In the video, Maiara introduces the concept of intrinsically disordered proteins (IDPs), which are very dynamic “spaghetti-like” proteins. IDPs have gained a lot of attention because of their ability to locally and transiently concentrate into what are called condensates, which are extremely important in diverse cellular functions. A big challenge that cells encounter regarding IDPs is the fact that their very dynamic behavior can lead to messy and non-functional protein conglomerates, or aggregates, which can be detrimental to the cellular health and are even involved in certain diseases.

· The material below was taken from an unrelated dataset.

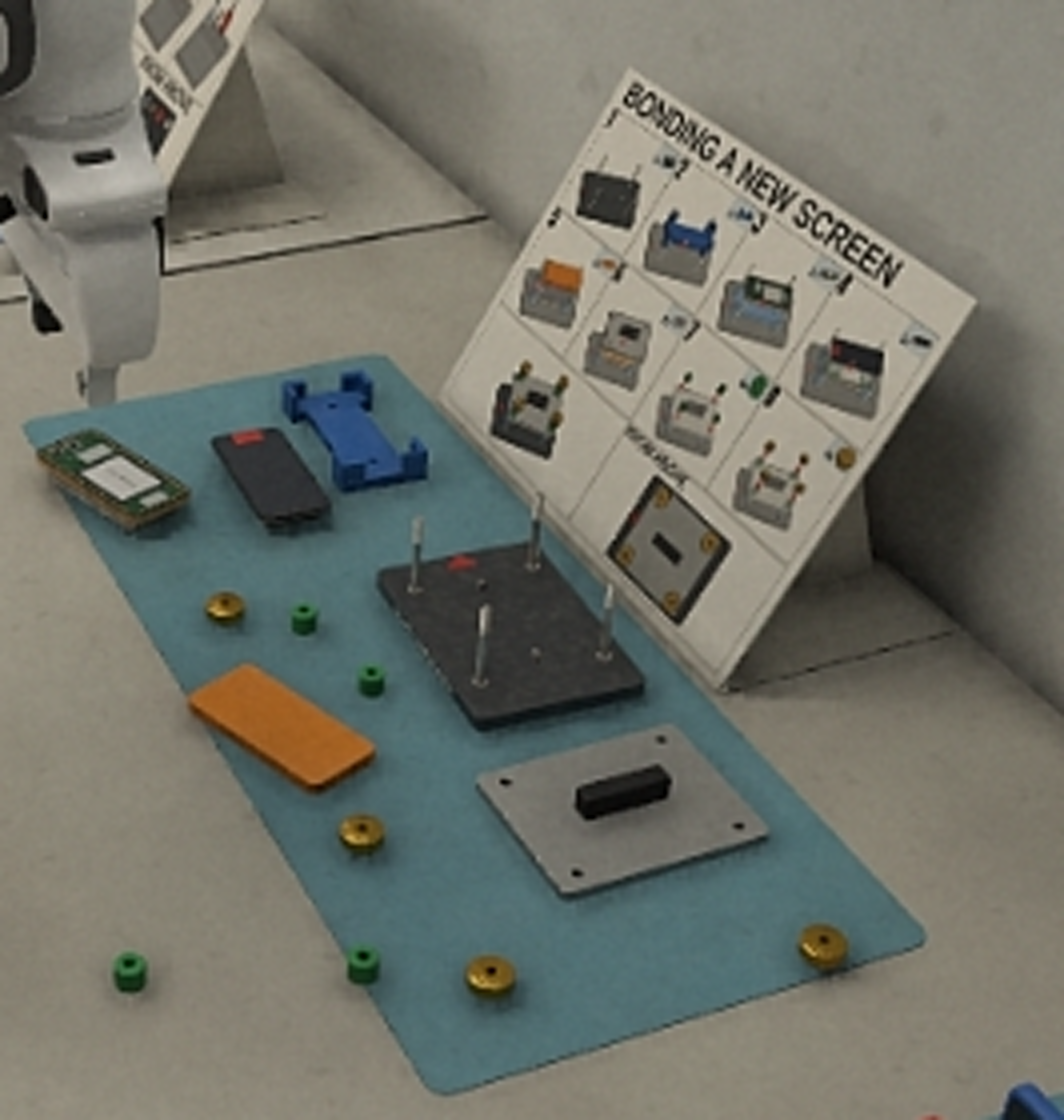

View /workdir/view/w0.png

DNAJB6 is an important IDP “untangler”

An example of very important IDPs are the FG-Nups, which populate the central channel of the nuclear pore complex and form a selective barrier for large cargoes that constantly enter and exit the cell nucleus. Previous work from our group showed that the protein DNAJB6 can interact with FG-Nups and prevent them from forming aggregates. This anti-aggregation function of DNAJB6 has also been described for other IDPs, including several ones that cause certain degenerative brain diseases. However, the exact mechanism of DNAJB6 is still unknown.

Untangling the mechanism

DNAJB6 displays a similar anti-aggregation mechanism towards entirely different IDPs, which is not only exciting from a fundamental point of view, but also holds translational potential. By studying the physiological role of DNAJB6 towards FG-Nups, we hope to figure out its mechanism and explore its potential as a means to delay the aggregation and degeneration caused by disease-related IDPs.